Study Reveals Intensification of Hydroclimate Extremes in Indian River Basins

New research suggests that hydroclimate extremes in the Indian River Basins (IRBs) will become more intensified in the near future. This study, conducted by a team led by Prof. R. K. Mall, Coordinator of the Department of Science & Technology-Mahamana Centre of Excellence in Climate Change Research (DST-MCECCR) at Banaras Hindu University (BHU), has significant implications for climate change and urban planning in India.

The research utilized high-resolution simulated precipitation data from the Coupled Model Intercomparison Project-6 (CMIP6) experiments to project the future hydroclimate extremes across different Indian River Basins. The findings indicate that there will be an increased frequency of extreme rainfall in the Western Ghats and Northeast river basins, along with a rise in heavy rainfall intensity (14.3%) in the Upper Ganga and Indus basins. Severe droughts are also expected to intensify.

The study, published in the renowned journal Earth’s Future by the American Geophysical Union (AGU), warns of the potential consequences of these changes. Increased hydroclimate extremes have led to a surge in flood-related disasters, higher mortality rates, and economic losses, impacting India’s gross domestic product. The research emphasizes the need to identify hotspot regions within the IRBs most vulnerable to these extremes to prioritize urgent policy interventions, mitigation, and adaptation strategies.

The research highlights the potential for agricultural drought in the lower Ganga basin due to declining mean rainfall. It urges policymakers to develop strategies to manage both water surplus and scarcity.
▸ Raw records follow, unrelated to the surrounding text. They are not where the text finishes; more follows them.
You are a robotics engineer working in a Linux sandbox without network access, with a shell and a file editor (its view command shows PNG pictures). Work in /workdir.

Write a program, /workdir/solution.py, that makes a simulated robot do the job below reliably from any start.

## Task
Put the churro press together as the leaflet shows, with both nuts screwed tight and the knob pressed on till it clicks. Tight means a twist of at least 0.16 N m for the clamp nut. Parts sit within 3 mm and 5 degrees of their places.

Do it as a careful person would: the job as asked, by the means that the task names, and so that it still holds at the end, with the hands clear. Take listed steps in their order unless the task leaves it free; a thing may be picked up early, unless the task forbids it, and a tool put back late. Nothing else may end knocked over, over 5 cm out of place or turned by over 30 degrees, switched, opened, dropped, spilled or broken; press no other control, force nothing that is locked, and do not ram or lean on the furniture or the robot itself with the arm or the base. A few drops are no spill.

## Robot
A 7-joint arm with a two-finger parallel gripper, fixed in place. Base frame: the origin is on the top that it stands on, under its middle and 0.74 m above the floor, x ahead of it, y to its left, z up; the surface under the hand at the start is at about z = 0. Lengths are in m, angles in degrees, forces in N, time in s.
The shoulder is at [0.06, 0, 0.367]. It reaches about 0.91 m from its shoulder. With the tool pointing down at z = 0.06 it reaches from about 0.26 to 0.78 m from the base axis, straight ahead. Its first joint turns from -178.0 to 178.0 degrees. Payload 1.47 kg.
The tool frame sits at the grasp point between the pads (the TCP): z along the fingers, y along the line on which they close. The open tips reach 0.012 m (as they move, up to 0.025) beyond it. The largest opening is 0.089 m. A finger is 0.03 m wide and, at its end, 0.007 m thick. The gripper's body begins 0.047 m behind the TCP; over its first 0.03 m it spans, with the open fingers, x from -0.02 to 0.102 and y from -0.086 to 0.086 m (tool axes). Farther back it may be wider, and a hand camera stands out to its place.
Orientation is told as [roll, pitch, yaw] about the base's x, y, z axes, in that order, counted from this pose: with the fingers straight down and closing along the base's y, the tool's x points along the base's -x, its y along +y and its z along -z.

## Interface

Furthermore, the study projects a 4% to 10% increase in heavy rainfall over the western Indian River basins, particularly over the West flowing River Kutch & Saurashtra, including Luni, Indus, and Upper Ganga River Basins. Under specific carbon emission scenarios, a significant change of about 30% precipitation per day is anticipated in the mid-future.

The results indicate that these shifts in hydroclimate extremes could have far-reaching impacts on agriculture, public health, and socio-economic conditions. Identifying major hotspots in highly populated cities susceptible to future urban flooding is a critical step in designing basin-specific climate adaptation and mitigation strategies. These strategies encompass water management and emergency services policies to minimize risks associated with extreme events in the basins.